No, of course not. “Evolution” is not identical to “Common Descent”. But if you accept the former, it is virtually impossible to reject the latter. All the mainstream theories of Evolution include the idea that with enough change, a population will inevitably change it’s genetics, it’s behavior and it’s appearance.
And while you are right to say that “Genetics only covers Variation” … I’m not sure you are making much sense by saying “Darwinism has not explained Natural Selection.” The usual Bon Mot is that Darwin didn’t understand the genetics of Natural Selection - - but he Certainly Understood how Natural Selection worked! That was one of his great contributions. What exactly do you think Darwin wrote about in his seminal book? Since he didn’t know the mechanism for variation - - it means he must have been discussing the more visible side of his theories - - Natural Selection and the environmental factors shaping Natural Selection!
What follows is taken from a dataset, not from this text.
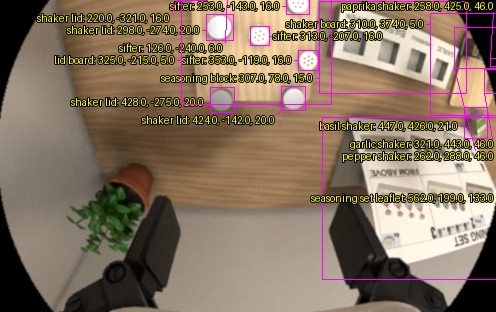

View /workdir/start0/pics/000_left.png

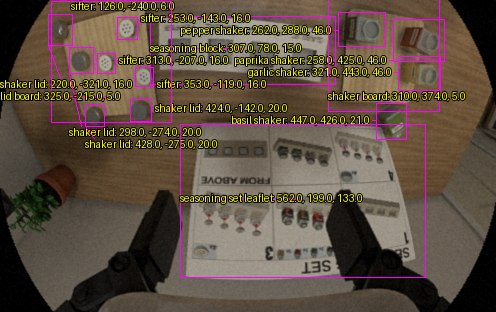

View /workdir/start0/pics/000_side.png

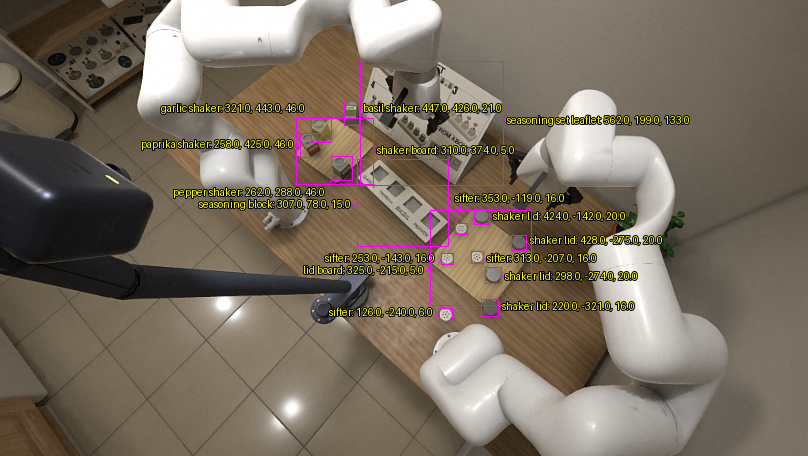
Since his day, Natural Selection can be mathematically defined, measured and even forecasted by quantifying the rates of offspring reproduction 1) over a given period of time, and 2) measured as an average per individual during that time period.
I certainly do agree with you that Evolution is Variation plus Natural Selection!
Once you develop a way to quantify Natural Selection, then it becomes possible to make hypotheses regarding what physical or behavioral features will have the biggest affect on reproductive success.
Sometimes scientists develop good predictions… sometimes they don’t and it is back to the drawing board.
But success in reproduction (measured quantifiably) speaks for itself.
As a quick update, I gave that talk to day to a room full of scientists. I talked about the AAAS Science for Seminaries program and BioLogos.
I explained how open data reshaped the dialogue between the Discovery Institute and myself (remember the vitellogenin pseudogene in humans?). I also told the story of Glen Richardson (aka roohif, Is 1% a myth? – roohif), the programmer who took Thomkins at AiG to task about the similarity between humans and chimps. Yes, we are about 98% similar, not 70% or 88% as they think.
In particular, I was encouraged by the agreement that scientists needed to engage the public to serve the common good. As if perfectly timed, Nature published a note making just this case: Why researchers should resolve to engage in 2017 | Nature.